8/05/2008

DESIGNERFOODS

People think of “genetically altered food”with the same suspicion and distrust that they have when they hear about cloning animals, raising chickens with hormones, or building up muscles with steroids. All interfere with nature. Is this good? Is it safe? Before you make up your mind about genetic alteration, let’s find out what it is.
  What Is Genetic Alteration?
  Biotechnology, the science that deals with

genetic alteration, is a relatively new discipline that alters a plant on the molecular level to improve it in some way. Let’s get down to this level. DNA (short for deoxyribonucleic acid) is one of the basic elements in the cells of every living organism, whether they’re from a mushroom or a dinosaur or a human being. DNA provides the building blocks for your body’s genes. Each gene regulates a trait, like the color of your hair, the shape of an elephant’s trunk, or the sweetness of Chinese peas.
  Scientists can clip a gene from the DNA of one plant and splice it into the DNA of another plant that’s genetic alteration. Of course, it really isn’t as simple as it sounds. But it does work. The question is, Why do it? Here's an example. The strawberry plant is very sensitive to frost. If it’s unprotected in the field and the temperature drops below freezing, that’s the end of your strawberry crop for this year. So you don’t plant your strawberry plants until you are sure there will not be any more frost.
  But parsley is resistant to frost. It has built-in antifreeze chemicals that protect it from even heavy frost. If the biotechnologist can splice that gene responsible for producing antifreeze chemicals from the parsley into the strawberry plant, the farmer may be able to start planting strawberries three or four weeks earlier in the spring. We’ll have an earlier crop and longer harvest season.
  Another example is plants' resistance to disease or pests or drought. Some have it, others don't. The ones that don't may benefit from the ones that do by genetic alteration.
  Changing Plants Isn't New
  Ever since humans started growing plants some 10,000 years ago instead of picking them in the wild, farmers have improved plants a great deal. The original apples were the size of crabapples, bitter and flavorless; green peppers were cherry-size and so hot that you were in agony should you bite into one. Wild strawberries were no bigger than M&Ms. Without altering some of our plants, we couldn't have survived and supported today's huge world population.
  The difference between then and now is the length of time that is necessary to develop new crop strains. Back then, farmers always selected and saved the best of their crops to plant as the next year's seeds.
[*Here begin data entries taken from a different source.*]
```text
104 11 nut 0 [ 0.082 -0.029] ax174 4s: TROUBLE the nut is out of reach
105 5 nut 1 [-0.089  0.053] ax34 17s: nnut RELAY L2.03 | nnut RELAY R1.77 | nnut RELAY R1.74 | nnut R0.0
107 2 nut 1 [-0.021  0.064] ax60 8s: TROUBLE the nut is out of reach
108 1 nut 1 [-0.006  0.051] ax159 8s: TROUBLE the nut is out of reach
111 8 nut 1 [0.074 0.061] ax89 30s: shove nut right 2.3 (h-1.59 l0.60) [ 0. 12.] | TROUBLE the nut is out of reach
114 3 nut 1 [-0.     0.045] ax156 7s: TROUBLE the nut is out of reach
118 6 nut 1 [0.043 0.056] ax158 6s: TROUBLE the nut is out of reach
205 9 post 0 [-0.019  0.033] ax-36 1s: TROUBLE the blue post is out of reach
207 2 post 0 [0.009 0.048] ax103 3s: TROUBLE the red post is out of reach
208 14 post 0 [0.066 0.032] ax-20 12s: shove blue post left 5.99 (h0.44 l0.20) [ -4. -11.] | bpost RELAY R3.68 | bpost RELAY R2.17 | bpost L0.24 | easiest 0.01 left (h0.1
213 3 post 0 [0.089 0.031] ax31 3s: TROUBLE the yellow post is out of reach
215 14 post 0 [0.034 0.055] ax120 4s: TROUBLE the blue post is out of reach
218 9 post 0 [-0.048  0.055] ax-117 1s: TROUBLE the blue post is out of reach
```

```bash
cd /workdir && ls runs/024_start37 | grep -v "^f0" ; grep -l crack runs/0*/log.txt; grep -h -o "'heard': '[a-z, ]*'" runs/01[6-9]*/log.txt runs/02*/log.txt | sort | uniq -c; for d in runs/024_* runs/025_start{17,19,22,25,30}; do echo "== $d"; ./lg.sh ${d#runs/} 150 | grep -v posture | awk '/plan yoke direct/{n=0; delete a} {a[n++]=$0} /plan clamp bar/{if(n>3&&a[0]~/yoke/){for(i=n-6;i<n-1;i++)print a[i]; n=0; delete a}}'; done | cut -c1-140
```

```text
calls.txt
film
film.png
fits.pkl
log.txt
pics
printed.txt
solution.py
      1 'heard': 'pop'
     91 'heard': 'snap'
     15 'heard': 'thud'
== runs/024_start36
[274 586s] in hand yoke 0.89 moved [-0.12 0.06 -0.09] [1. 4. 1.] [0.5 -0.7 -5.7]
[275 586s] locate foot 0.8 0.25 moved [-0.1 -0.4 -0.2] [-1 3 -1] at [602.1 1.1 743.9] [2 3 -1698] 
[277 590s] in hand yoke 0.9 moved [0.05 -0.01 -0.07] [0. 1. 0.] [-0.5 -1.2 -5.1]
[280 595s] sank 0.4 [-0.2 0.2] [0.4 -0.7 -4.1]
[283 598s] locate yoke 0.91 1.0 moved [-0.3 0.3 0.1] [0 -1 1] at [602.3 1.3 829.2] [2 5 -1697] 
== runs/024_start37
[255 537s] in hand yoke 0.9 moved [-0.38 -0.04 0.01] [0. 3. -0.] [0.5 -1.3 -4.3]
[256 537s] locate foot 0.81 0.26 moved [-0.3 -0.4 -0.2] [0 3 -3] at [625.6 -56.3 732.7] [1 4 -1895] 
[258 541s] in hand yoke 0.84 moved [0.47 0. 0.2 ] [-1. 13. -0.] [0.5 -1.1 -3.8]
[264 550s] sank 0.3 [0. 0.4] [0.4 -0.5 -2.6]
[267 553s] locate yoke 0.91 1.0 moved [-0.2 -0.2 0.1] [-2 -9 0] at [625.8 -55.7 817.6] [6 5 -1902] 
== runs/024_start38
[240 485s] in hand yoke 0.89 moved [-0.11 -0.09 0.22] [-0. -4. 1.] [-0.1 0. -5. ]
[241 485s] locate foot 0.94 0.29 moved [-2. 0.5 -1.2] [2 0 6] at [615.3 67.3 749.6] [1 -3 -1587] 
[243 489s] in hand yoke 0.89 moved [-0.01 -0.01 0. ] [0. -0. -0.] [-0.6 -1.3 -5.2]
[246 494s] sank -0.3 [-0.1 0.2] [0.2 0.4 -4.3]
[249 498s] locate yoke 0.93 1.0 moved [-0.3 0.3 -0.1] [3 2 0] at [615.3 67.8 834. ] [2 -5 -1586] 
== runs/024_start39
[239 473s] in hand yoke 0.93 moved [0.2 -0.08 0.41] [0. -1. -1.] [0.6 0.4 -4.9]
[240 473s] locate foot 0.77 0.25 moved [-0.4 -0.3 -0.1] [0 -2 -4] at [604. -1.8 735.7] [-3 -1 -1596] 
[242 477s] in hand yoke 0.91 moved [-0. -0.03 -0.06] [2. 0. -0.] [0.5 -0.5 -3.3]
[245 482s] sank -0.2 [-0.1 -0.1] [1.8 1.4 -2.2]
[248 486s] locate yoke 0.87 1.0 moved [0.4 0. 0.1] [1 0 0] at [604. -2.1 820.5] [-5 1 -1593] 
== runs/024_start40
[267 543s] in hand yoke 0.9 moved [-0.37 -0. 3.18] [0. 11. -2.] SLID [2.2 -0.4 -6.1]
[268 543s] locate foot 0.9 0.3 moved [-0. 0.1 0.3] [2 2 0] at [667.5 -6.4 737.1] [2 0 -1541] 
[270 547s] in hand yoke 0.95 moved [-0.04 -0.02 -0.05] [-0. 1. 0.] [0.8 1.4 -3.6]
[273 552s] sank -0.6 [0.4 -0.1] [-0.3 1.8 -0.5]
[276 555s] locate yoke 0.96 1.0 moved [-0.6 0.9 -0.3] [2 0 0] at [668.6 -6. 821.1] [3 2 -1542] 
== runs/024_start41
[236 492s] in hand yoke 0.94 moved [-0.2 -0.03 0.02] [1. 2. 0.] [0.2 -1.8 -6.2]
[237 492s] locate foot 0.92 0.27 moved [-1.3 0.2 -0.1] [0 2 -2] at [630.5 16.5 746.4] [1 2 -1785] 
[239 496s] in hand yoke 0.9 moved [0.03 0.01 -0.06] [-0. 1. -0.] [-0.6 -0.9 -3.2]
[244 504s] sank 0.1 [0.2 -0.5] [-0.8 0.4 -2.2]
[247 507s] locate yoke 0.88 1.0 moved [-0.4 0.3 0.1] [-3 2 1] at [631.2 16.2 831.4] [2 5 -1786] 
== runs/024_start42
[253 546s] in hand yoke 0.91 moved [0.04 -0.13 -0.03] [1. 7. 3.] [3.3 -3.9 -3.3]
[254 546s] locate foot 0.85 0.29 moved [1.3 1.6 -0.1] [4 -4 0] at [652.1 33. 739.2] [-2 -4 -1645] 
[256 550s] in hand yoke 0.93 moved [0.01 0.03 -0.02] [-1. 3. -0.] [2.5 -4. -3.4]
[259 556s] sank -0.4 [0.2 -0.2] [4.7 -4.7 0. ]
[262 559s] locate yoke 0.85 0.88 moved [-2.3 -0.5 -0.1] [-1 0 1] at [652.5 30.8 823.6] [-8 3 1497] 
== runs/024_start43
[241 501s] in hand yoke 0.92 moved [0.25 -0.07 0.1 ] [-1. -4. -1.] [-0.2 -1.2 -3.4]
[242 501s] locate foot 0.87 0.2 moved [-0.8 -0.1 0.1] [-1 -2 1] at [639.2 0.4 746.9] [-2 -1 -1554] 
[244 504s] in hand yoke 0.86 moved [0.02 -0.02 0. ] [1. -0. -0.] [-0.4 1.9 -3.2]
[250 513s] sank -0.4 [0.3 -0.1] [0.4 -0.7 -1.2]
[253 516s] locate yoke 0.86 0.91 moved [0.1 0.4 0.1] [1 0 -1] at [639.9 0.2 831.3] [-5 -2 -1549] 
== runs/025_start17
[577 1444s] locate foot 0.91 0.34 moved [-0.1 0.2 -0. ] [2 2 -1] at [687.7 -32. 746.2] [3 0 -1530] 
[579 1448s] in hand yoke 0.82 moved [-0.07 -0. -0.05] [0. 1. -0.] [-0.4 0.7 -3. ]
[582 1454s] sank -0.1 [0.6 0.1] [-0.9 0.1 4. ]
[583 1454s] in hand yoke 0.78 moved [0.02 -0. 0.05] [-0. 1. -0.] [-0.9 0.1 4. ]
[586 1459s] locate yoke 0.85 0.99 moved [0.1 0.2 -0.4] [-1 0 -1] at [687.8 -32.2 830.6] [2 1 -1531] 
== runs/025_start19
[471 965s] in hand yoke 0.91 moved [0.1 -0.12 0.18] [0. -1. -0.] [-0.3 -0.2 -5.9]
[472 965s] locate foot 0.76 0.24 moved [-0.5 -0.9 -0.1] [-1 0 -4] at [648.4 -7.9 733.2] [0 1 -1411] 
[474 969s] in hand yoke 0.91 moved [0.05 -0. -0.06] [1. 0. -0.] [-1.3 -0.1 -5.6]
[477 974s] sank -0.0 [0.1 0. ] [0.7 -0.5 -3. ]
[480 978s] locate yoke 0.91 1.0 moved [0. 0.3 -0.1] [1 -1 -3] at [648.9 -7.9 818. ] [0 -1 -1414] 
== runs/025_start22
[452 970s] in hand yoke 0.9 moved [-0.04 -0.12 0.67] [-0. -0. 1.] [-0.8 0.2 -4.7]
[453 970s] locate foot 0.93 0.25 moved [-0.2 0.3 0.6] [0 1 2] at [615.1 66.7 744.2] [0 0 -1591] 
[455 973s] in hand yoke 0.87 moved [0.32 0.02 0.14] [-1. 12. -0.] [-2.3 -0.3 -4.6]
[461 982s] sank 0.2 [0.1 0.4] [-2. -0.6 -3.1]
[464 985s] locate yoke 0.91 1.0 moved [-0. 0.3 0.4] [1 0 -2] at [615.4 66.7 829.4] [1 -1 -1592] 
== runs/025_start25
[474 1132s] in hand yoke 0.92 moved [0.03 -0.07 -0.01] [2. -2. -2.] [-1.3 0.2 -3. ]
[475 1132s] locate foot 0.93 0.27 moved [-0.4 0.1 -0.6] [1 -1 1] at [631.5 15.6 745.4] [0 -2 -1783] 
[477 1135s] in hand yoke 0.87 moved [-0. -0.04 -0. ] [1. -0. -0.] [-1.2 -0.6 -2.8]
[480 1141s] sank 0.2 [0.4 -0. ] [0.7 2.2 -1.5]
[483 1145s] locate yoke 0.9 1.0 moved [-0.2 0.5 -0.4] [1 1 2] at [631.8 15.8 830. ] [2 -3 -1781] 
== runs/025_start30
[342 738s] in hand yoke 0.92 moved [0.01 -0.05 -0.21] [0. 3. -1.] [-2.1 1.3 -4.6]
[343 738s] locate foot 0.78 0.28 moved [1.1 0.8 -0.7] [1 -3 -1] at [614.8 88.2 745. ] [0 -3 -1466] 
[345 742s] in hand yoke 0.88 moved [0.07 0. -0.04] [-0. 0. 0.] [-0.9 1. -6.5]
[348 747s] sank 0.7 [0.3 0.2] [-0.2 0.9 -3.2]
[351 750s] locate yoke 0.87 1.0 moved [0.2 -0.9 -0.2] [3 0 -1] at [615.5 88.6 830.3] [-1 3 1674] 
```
This strategy of repeated selection for specific food qualities allowed food plants to slowly improve until we got large, juicy, tasty apples, sweet green peppers, and strawberries that take more than one bite to eat.
  Today's genetic alteration makes the same kinds of changes, but the results come in a few years.
  How Safe Is Genetic Alteration?
  No one knows for certain how safe genetic alteration is. Scientists believe that most alterations are as safe as the traditional method of slow plant breeding for improved food plants. There are genetically altered products that we have been using for at least 10 years without ill effect. Bakers' yeast that produces more bubbles and a cheese enzyme to produce cheese are two examples.
  There are many, many genetically altered products ready for your supermarket or waiting for government approval: potatoes with properties that allow them to absorb less fat in the french fryer, rice that has higher nutrition, seed oil that is less harmful for our overweight bodies, celery and carrots that stay crisp longer, and coffee with better flavor and less caffeine.
  What will your children be reaching for in the supermarket someday? Will it be the glow-in-the-dark icing now being developed (containing genetically engineered algae), or perhaps "all natural" foods will once again be the rage. The fact is that some of us may never be comfortable with "designer food" . After all, it just isn't au naturel! Fortunately, our supermarkets still offer fare for the less adventurous.